While there's a GPO (group policy object) way, I opted for the quicker way of adding the registry key myself:

  1. Open the registry editor.
  2. Since there's no single "Disable Share button" setting, you've got to create the node path Computer\HKEY_CURRENT_USER\SOFTWARE\Policies\Microsoft\Office\16.0\<OfficeApp>\DisabledCmdBarItemsList & replace <OfficeApp> for each Office application you want the button being disabled in its Ribbon, i. e.
  • Computer\HKEY_CURRENT_USER\SOFTWARE\Policies\Microsoft\Office\16.0\Excel\DisabledCmdBarItemsList for Excel
  • Computer\HKEY_CURRENT_USER\SOFTWARE\Policies\Microsoft\Office\16.0\Word\DisabledCmdBarItemsList for Word
  • ...
  1. In each created node path, add a String value named TCID1. 3.1. In case there's already such an entry, increase the index at the end appropriately.
  2. Set the newly created String value actual value to 26594.
  3. (Re-)Start the configured Office application to see the button awesomely disabled.

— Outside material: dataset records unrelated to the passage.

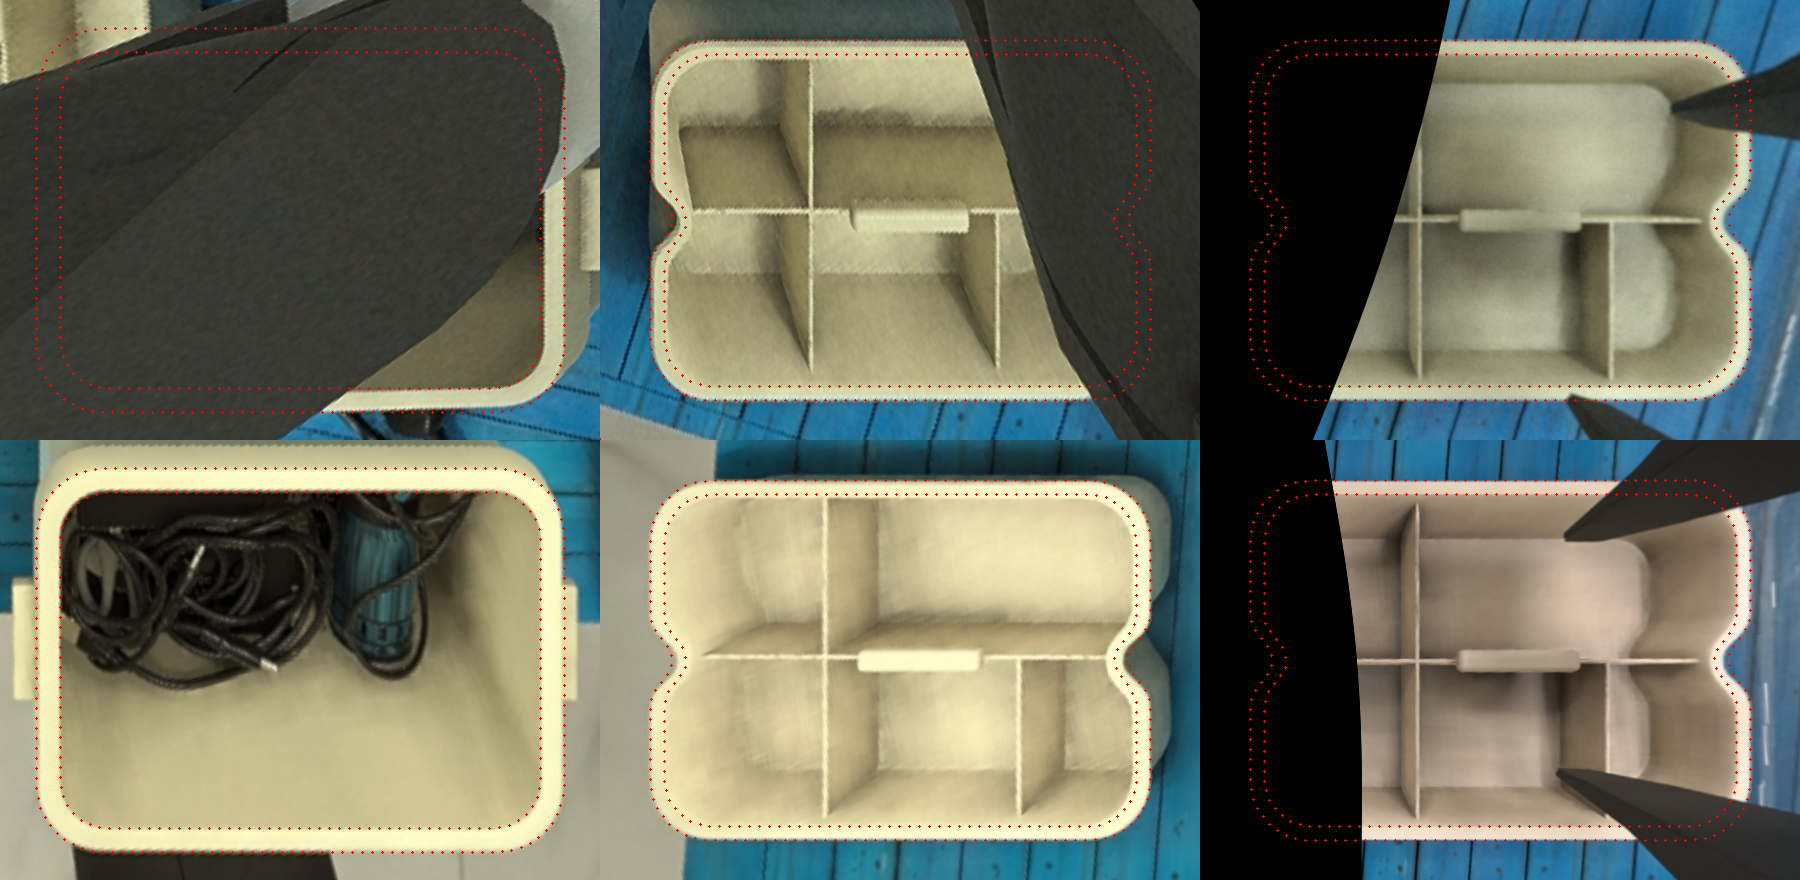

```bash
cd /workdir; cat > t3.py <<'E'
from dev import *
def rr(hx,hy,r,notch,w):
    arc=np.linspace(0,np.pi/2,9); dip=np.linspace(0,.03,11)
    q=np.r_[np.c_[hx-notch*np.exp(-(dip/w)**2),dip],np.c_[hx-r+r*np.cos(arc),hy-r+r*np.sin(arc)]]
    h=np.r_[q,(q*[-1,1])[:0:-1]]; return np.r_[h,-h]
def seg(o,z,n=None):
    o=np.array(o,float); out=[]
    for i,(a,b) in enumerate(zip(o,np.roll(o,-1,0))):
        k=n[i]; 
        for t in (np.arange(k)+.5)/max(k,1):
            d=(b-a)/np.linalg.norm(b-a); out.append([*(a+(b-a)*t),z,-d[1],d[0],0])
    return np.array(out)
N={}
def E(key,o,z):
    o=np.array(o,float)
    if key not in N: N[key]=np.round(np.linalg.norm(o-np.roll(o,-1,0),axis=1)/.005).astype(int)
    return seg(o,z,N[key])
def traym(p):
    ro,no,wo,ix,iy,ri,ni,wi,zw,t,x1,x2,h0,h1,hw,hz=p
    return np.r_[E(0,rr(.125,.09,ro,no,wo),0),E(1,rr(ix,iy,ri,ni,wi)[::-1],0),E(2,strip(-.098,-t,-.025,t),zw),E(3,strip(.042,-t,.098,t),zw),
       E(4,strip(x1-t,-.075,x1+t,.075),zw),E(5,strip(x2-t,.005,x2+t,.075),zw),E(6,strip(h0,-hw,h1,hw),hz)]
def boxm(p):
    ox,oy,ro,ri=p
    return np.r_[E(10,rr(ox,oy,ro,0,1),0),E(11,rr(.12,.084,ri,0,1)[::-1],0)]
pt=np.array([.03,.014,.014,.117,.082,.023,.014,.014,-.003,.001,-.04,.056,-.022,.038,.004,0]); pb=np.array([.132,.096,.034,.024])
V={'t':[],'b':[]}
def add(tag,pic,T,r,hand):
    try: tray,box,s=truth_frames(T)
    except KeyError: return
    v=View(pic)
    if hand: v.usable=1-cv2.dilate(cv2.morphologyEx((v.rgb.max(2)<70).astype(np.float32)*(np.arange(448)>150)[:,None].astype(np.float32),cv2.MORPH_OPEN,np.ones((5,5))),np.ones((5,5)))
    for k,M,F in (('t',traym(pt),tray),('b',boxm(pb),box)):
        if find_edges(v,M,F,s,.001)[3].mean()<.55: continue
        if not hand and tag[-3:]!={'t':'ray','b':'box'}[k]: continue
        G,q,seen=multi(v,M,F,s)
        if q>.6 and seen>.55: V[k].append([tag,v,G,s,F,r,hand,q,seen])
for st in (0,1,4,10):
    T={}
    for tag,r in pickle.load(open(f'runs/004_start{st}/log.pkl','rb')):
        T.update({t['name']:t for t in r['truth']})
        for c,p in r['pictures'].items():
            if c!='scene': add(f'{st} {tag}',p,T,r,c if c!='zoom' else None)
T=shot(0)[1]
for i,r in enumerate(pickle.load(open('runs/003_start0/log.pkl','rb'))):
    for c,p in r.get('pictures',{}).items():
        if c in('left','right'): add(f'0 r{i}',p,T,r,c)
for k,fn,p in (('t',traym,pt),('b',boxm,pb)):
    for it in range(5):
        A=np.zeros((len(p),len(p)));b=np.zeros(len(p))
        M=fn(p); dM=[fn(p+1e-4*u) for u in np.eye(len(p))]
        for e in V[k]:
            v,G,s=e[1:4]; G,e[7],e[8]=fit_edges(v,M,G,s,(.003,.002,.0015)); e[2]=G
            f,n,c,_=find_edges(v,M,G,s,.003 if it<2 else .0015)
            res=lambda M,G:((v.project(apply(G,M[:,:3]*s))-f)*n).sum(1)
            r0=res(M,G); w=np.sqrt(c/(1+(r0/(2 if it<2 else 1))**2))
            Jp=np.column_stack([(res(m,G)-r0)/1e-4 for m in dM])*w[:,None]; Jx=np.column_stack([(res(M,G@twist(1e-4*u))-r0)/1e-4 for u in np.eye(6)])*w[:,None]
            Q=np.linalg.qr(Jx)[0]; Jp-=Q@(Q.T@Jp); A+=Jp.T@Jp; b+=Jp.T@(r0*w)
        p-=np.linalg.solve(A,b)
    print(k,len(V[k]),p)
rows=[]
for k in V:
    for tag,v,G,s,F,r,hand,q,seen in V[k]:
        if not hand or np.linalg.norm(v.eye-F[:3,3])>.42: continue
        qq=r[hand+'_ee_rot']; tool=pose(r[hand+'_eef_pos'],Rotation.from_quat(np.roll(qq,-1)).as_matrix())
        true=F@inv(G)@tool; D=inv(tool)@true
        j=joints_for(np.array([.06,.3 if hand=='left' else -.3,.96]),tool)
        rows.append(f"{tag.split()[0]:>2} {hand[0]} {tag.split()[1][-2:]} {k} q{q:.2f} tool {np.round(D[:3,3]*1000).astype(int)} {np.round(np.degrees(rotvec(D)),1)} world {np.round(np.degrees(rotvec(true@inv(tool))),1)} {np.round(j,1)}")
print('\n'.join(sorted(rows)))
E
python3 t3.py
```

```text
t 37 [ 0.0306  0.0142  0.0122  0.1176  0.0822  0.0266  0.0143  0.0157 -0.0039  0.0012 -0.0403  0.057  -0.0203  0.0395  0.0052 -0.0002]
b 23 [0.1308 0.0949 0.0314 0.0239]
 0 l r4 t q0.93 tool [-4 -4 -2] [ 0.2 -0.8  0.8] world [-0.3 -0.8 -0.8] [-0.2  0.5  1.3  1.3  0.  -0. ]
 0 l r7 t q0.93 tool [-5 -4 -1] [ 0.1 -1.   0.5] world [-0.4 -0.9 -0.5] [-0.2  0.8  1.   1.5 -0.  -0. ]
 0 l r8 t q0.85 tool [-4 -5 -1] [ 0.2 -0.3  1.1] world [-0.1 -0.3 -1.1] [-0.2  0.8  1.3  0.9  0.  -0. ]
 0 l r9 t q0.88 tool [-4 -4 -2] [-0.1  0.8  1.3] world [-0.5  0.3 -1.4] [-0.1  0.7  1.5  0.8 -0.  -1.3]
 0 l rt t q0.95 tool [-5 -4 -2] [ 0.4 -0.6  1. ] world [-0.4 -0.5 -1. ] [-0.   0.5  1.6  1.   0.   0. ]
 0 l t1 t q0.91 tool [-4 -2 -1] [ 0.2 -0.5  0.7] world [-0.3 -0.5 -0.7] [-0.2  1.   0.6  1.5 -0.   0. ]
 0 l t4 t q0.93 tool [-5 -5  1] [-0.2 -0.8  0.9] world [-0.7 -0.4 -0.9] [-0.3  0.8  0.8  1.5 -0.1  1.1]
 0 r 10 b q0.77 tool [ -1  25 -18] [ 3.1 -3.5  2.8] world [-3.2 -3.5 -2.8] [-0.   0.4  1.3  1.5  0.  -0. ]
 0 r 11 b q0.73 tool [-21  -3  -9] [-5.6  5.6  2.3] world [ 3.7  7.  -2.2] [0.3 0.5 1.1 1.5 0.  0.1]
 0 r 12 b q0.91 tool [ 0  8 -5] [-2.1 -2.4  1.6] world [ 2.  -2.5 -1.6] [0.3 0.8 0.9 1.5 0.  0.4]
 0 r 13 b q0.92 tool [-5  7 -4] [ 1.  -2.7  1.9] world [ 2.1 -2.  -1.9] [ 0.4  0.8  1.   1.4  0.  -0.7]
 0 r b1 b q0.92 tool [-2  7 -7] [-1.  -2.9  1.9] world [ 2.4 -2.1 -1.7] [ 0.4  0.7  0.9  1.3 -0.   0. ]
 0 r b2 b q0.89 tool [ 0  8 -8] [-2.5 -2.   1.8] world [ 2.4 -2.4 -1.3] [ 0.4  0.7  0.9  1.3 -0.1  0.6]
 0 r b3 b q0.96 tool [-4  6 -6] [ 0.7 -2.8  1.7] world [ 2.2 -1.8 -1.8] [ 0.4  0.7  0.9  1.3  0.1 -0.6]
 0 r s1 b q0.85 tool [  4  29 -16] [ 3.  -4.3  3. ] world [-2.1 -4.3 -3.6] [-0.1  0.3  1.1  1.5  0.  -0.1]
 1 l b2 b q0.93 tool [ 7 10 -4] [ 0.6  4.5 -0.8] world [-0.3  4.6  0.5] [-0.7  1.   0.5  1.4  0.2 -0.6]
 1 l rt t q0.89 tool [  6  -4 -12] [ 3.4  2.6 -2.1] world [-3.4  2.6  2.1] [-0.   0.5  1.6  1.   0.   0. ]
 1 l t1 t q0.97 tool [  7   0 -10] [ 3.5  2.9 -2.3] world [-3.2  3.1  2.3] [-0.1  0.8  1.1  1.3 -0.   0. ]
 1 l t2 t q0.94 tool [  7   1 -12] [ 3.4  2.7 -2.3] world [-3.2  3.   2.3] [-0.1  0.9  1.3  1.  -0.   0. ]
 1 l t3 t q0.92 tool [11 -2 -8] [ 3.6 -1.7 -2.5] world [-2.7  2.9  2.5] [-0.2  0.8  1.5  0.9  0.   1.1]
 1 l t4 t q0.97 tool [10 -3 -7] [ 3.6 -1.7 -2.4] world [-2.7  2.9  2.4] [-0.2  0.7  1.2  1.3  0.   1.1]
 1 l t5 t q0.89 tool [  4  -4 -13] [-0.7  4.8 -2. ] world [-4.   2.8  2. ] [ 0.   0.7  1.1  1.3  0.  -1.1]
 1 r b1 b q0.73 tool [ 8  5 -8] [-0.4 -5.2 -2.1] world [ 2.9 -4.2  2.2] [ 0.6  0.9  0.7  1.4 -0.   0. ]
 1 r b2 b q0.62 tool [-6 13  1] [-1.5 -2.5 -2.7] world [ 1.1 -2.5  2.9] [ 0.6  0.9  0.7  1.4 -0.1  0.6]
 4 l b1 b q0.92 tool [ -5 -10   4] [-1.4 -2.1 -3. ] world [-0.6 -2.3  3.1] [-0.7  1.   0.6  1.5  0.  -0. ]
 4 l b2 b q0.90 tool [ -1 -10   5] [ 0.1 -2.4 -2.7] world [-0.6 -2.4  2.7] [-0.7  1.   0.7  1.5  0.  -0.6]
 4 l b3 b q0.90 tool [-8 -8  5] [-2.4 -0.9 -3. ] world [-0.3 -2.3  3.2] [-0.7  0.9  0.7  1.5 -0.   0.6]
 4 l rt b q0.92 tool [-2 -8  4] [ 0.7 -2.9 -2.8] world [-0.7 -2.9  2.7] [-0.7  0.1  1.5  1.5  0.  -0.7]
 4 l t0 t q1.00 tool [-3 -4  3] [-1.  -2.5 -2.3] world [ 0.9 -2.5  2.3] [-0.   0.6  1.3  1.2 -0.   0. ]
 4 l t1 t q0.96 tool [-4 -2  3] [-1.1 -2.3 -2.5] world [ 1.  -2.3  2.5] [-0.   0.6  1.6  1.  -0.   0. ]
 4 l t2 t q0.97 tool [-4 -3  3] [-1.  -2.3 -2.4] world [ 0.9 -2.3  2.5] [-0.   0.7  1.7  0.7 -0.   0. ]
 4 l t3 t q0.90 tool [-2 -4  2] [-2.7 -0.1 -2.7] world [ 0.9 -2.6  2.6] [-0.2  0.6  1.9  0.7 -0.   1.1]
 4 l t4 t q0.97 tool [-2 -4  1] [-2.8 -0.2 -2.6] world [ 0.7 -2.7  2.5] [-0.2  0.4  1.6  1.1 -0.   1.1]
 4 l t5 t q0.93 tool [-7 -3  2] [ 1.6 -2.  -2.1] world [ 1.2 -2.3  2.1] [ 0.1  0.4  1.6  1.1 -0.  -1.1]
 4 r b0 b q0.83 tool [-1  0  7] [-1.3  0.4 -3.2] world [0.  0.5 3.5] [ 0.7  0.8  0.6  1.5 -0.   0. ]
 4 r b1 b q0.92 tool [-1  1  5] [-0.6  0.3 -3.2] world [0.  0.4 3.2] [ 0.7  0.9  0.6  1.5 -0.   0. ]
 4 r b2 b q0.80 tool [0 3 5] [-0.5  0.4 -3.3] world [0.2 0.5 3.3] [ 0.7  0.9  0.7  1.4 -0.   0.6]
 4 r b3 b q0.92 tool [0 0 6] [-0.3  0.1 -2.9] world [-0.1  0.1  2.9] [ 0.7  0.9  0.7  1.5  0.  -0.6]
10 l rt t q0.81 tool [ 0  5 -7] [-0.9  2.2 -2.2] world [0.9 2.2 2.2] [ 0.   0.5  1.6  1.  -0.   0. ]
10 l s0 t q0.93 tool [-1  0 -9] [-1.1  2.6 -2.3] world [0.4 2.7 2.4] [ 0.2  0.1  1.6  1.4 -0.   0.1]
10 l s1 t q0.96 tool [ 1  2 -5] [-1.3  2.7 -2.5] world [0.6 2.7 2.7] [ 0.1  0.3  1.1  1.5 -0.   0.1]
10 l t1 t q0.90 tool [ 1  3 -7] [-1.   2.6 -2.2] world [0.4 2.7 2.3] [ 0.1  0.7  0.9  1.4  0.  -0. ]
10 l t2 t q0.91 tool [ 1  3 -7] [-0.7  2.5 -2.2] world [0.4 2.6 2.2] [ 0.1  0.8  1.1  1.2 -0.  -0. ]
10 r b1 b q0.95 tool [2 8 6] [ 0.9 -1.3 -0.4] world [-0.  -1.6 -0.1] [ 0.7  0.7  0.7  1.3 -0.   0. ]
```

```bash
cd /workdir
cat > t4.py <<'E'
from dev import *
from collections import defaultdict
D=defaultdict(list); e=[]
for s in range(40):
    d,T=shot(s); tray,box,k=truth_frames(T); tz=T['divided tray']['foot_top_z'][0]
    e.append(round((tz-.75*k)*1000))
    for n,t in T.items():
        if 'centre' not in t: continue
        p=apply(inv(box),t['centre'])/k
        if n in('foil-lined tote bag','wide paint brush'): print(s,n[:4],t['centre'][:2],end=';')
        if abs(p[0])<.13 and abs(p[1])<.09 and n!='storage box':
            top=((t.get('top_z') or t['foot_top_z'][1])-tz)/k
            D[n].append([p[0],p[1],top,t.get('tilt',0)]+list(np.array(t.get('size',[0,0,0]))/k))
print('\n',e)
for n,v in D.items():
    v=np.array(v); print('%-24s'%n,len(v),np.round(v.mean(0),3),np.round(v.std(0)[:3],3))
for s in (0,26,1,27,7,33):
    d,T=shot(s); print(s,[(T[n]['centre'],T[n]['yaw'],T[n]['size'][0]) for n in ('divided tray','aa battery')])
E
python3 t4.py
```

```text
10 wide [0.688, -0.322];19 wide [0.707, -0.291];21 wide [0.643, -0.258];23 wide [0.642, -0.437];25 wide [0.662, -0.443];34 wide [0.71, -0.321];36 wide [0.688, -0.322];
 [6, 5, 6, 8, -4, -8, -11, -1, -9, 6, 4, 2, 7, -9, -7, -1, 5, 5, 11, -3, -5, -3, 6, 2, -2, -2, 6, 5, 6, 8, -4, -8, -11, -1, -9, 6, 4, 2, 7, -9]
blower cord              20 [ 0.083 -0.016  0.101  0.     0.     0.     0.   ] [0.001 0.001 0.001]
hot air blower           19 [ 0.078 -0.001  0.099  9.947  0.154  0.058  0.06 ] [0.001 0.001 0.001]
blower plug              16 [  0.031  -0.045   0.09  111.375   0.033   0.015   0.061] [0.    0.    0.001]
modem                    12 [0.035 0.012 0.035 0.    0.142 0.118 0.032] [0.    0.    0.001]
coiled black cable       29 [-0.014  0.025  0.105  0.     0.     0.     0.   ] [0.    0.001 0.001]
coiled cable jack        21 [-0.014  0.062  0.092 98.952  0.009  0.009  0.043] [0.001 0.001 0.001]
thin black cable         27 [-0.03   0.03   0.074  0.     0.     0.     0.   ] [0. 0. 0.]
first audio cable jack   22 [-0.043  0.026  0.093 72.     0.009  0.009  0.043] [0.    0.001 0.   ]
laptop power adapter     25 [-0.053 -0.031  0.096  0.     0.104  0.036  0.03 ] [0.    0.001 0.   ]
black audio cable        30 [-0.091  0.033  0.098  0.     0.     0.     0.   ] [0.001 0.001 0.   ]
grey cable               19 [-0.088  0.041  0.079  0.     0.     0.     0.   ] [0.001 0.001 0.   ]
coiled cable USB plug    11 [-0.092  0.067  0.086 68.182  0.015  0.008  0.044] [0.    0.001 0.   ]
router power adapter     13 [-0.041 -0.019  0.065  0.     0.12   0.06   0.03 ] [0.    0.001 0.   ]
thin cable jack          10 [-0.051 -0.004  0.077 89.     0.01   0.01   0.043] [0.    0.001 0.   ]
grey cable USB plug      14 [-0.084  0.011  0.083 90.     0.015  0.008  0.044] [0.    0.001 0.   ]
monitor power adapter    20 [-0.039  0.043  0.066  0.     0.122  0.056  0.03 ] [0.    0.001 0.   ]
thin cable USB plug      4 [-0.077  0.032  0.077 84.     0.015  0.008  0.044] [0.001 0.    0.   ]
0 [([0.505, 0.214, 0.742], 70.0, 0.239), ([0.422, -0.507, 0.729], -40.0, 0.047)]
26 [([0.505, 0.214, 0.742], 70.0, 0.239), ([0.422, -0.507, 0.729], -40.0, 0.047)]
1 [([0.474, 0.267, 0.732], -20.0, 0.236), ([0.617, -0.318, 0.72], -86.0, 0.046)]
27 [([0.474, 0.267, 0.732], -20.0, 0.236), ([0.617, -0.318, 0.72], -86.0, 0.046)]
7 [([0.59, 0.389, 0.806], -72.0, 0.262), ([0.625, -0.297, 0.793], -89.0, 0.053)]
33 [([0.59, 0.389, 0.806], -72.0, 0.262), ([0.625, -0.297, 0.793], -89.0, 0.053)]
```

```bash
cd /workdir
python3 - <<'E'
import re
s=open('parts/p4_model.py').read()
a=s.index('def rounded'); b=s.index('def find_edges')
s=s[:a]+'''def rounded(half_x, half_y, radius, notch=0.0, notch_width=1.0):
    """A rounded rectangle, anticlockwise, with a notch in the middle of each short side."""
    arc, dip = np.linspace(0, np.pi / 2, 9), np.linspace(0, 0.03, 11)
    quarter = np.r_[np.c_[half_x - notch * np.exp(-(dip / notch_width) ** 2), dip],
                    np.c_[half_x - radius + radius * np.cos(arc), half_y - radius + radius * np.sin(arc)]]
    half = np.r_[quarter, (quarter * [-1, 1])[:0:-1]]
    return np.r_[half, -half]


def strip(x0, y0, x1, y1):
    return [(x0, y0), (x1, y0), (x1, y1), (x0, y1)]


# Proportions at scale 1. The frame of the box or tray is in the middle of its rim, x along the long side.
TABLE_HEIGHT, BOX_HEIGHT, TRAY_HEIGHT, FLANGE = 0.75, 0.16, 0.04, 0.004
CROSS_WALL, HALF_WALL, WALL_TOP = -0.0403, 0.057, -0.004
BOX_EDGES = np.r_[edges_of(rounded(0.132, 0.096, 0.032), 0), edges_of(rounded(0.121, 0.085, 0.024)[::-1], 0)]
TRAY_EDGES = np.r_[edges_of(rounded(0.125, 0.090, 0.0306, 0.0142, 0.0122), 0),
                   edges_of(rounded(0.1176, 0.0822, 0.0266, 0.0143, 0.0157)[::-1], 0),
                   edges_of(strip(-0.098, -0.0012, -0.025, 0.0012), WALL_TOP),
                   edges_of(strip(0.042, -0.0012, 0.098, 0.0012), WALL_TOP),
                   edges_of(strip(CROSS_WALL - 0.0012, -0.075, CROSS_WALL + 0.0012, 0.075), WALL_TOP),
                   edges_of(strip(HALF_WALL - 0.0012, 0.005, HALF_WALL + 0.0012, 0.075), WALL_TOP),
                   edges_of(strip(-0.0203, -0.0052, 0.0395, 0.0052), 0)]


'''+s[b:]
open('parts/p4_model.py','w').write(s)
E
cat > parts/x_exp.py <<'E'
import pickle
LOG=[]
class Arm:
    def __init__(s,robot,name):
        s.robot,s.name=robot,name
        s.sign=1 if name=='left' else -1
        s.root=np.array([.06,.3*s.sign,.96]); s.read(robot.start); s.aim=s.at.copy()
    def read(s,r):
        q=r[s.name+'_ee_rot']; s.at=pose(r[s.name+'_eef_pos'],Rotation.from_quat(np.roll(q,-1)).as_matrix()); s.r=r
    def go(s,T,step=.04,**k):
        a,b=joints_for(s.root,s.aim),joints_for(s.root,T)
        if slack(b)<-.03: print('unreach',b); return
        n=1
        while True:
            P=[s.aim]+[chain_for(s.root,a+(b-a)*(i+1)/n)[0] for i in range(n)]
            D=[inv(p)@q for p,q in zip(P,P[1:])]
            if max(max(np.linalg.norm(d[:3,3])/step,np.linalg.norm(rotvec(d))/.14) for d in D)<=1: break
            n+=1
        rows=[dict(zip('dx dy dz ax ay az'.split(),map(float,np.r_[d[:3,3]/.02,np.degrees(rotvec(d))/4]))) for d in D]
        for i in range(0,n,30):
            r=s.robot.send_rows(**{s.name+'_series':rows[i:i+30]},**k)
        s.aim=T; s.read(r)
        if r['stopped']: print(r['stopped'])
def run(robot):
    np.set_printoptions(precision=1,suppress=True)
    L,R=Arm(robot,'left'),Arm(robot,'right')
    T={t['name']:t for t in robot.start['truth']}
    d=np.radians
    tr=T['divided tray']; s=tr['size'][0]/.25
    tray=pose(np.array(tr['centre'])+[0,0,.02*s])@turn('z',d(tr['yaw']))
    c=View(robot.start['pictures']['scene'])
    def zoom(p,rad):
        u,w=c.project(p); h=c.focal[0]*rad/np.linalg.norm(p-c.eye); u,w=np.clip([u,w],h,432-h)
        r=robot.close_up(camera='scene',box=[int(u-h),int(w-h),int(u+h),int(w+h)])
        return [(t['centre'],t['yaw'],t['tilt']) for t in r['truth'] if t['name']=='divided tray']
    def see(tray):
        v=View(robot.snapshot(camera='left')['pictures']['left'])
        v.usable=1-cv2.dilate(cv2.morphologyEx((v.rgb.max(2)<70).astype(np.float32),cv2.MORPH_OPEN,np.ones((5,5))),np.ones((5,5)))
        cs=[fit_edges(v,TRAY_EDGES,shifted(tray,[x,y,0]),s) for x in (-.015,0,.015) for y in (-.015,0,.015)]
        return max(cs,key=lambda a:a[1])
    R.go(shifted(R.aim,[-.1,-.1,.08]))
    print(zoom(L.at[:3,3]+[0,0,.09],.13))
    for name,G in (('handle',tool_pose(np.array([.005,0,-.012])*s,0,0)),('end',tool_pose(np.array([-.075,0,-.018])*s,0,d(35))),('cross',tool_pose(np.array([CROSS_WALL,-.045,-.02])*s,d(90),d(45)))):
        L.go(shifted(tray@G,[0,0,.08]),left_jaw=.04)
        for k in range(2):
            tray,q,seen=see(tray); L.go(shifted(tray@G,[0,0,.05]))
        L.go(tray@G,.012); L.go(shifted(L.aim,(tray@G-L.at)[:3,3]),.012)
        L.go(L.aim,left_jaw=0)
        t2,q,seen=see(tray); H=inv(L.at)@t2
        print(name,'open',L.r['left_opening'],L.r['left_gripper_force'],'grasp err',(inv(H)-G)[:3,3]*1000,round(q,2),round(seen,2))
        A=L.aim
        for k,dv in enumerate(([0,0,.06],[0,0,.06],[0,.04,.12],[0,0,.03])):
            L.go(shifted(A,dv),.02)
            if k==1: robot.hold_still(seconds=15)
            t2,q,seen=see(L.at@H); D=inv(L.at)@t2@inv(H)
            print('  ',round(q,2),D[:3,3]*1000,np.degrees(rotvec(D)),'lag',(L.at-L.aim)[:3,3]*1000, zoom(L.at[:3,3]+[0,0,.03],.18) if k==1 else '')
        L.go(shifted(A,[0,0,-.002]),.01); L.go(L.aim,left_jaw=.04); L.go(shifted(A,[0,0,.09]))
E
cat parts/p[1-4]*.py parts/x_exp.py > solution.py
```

Bonus for privacy lovers: While you're already within the registry editor, you can get rid of the Sign In button like this (courtesy of another TechNet forum post):

  1. Go to Computer\HKEY_CURRENT_USER\SOFTWARE\Microsoft\Office\16.0\Common\SignIn.
  2. Create a DWORD value named SignInOptions.
  3. Set its value to 3. 3.1. For the curious: according to MS docs, these are the value meanings:
  • 0 = sign in via MS your organization's account
  • 1 = MS account only
  • 2 = organization's account only sers can sign in only by using the user ID that is assigned by your organization. This - 3 = Active Directory Domain Services (AD DS) on Windows Server only
  • 4 = no sign in with any ID allowed
  1. (Re-)Start the configured Office application to see the button awesomely gone.